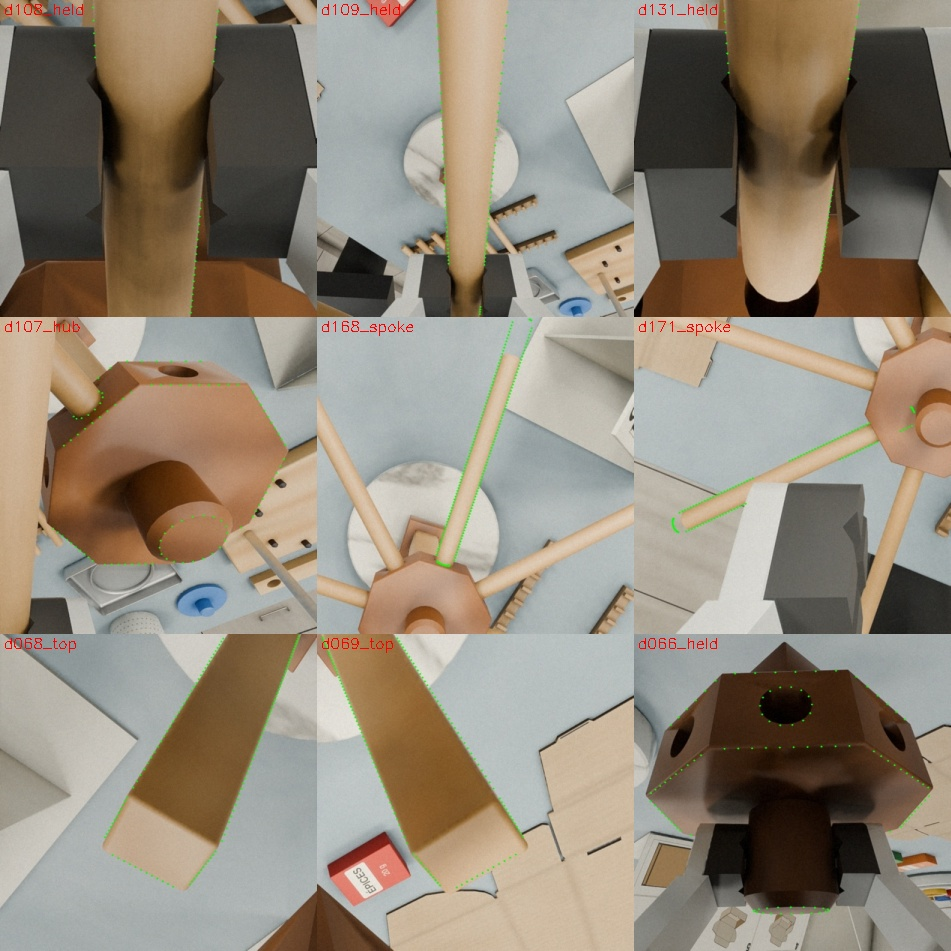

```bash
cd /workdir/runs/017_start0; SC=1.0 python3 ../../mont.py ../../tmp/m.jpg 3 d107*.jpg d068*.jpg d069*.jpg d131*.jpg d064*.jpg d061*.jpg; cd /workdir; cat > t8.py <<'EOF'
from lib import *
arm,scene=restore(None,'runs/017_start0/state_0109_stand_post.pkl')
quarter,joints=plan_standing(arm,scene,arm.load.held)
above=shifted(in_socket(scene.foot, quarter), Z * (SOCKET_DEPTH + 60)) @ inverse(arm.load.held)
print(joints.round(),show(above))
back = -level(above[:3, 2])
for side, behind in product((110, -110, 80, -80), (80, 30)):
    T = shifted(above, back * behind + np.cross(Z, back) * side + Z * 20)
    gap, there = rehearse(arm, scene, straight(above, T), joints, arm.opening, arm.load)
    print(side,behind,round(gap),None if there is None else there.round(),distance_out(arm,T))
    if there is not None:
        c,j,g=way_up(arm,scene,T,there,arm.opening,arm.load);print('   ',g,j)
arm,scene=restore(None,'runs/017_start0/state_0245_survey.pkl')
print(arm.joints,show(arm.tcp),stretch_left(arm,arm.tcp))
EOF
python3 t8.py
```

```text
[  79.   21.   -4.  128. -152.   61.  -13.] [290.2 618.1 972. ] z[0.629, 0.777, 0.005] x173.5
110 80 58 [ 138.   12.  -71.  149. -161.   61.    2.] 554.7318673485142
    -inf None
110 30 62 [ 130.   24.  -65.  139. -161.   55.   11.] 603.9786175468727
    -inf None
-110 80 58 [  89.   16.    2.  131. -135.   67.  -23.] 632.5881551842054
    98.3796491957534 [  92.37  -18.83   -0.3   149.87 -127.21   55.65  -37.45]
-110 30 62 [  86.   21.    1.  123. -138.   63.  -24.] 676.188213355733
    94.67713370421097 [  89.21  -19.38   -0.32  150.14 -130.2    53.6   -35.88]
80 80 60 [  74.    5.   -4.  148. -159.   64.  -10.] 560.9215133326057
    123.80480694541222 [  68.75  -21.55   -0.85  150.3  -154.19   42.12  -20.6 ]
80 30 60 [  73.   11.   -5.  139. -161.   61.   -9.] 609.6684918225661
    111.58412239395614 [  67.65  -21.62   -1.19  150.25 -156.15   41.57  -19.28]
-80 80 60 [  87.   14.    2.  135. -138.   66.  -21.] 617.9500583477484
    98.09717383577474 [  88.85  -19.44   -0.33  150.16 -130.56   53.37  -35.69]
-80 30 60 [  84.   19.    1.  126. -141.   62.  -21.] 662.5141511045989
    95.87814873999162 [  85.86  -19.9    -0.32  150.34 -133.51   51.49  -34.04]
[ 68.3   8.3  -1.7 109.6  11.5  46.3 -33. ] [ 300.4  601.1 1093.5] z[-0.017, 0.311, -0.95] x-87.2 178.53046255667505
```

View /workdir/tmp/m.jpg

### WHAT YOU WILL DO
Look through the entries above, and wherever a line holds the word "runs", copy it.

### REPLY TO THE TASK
cd /workdir/runs/017_start0; SC=1.0 python3 ../../mont.py ../../tmp/m.jpg 3 d107*.jpg d068*.jpg d069*.jpg d131*.jpg d064*.jpg d061*.jpg; cd /workdir; cat > t8.py <<'EOF'
arm,scene=restore(None,'runs/017_start0/state_0109_stand_post.pkl')
arm,scene=restore(None,'runs/017_start0/state_0245_survey.pkl')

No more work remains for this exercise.